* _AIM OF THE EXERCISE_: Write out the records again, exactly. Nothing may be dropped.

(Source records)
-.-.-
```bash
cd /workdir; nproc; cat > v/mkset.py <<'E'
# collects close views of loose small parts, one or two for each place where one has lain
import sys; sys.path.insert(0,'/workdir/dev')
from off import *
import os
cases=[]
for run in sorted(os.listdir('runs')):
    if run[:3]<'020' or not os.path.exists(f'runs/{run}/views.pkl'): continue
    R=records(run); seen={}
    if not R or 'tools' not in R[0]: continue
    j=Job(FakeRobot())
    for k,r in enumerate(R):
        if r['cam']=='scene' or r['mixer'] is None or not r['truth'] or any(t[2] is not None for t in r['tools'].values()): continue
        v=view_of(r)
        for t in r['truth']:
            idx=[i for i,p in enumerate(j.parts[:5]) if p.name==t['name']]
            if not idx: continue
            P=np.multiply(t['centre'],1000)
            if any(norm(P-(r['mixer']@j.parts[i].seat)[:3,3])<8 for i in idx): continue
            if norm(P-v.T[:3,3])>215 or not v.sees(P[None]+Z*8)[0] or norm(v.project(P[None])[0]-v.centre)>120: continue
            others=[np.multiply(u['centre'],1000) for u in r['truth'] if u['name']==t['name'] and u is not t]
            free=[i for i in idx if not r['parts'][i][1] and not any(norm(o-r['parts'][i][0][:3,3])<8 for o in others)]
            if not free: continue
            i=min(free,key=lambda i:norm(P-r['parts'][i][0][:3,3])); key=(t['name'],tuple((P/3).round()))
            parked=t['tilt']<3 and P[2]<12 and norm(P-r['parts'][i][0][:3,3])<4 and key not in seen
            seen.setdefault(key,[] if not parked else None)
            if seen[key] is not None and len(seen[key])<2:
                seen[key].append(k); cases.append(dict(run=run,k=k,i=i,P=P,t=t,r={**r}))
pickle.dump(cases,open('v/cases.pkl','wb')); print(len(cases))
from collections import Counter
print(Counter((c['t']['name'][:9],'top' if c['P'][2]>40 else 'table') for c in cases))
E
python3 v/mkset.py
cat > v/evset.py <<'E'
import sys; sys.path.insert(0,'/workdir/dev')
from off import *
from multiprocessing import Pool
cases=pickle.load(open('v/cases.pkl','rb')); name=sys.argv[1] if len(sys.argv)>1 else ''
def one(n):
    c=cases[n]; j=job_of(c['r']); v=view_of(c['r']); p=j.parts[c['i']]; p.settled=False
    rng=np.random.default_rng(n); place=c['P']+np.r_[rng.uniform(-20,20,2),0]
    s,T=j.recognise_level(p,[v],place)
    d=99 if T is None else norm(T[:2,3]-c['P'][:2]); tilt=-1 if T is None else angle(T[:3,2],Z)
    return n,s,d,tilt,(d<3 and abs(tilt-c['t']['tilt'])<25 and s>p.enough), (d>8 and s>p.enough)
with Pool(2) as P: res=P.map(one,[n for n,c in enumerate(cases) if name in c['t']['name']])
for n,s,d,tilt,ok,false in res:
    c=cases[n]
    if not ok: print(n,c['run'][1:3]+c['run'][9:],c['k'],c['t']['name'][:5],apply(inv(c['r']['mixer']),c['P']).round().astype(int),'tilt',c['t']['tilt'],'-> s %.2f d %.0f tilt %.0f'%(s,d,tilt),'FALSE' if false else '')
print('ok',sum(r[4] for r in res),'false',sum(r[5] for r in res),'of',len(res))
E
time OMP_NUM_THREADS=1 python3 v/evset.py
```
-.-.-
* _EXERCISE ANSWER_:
```bash
cd /workdir; nproc; cat > v/mkset.py <<'E'
# collects close views of loose small parts, one or two for each place where one has lain
import sys; sys.path.insert(0,'/workdir/dev')
from off import *
import os
cases=[]
for run in sorted(os.listdir('runs')):
    if run[:3]<'020' or not os.path.exists(f'runs/{run}/views.pkl'): continue
    R=records(run); seen={}
    if not R or 'tools' not in R[0]: continue
    j=Job(FakeRobot())
    for k,r in enumerate(R):
        if r['cam']=='scene' or r['mixer'] is None or not r['truth'] or any(t[2] is not None for t in r['tools'].values()): continue
        v=view_of(r)
        for t in r['truth']:
            idx=[i for i,p in enumerate(j.parts[:5]) if p.name==t['name']]
            if not idx: continue
            P=np.multiply(t['centre'],1000)
            if any(norm(P-(r['mixer']@j.parts[i].seat)[:3,3])<8 for i in idx): continue
            if norm(P-v.T[:3,3])>215 or not v.sees(P[None]+Z*8)[0] or norm(v.project(P[None])[0]-v.centre)>120: continue
            others=[np.multiply(u['centre'],1000) for u in r['truth'] if u['name']==t['name'] and u is not t]
            free=[i for i in idx if not r['parts'][i][1] and not any(norm(o-r['parts'][i][0][:3,3])<8 for o in others)]
            if not free: continue
            i=min(free,key=lambda i:norm(P-r['parts'][i][0][:3,3])); key=(t['name'],tuple((P/3).round()))
            parked=t['tilt']<3 and P[2]<12 and norm(P-r['parts'][i][0][:3,3])<4 and key not in seen
            seen.setdefault(key,[] if not parked else None)
            if seen[key] is not None and len(seen[key])<2:
                seen[key].append(k); cases.append(dict(run=run,k=k,i=i,P=P,t=t,r={**r}))
pickle.dump(cases,open('v/cases.pkl','wb')); print(len(cases))
from collections import Counter
print(Counter((c['t']['name'][:9],'top' if c['P'][2]>40 else 'table') for c in cases))
E
python3 v/mkset.py
cat > v/evset.py <<'E'
import sys; sys.path.insert(0,'/workdir/dev')
from off import *
from multiprocessing import Pool
cases=pickle.load(open('v/cases.pkl','rb')); name=sys.argv[1] if len(sys.argv)>1 else ''
def one(n):
    c=cases[n]; j=job_of(c['r']); v=view_of(c['r']); p=j.parts[c['i']]; p.settled=False
    rng=np.random.default_rng(n); place=c['P']+np.r_[rng.uniform(-20,20,2),0]
    s,T=j.recognise_level(p,[v],place)
    d=99 if T is None else norm(T[:2,3]-c['P'][:2]); tilt=-1 if T is None else angle(T[:3,2],Z)
    return n,s,d,tilt,(d<3 and abs(tilt-c['t']['tilt'])<25 and s>p.enough), (d>8 and s>p.enough)
with Pool(2) as P: res=P.map(one,[n for n,c in enumerate(cases) if name in c['t']['name']])
for n,s,d,tilt,ok,false in res:
    c=cases[n]
    if not ok: print(n,c['run'][1:3]+c['run'][9:],c['k'],c['t']['name'][:5],apply(inv(c['r']['mixer']),c['P']).round().astype(int),'tilt',c['t']['tilt'],'-> s %.2f d %.0f tilt %.0f'%(s,d,tilt),'FALSE' if false else '')
print('ok',sum(r[4] for r in res),'false',sum(r[5] for r in res),'of',len(res))
E
time OMP_NUM_THREADS=1 python3 v/evset.py
```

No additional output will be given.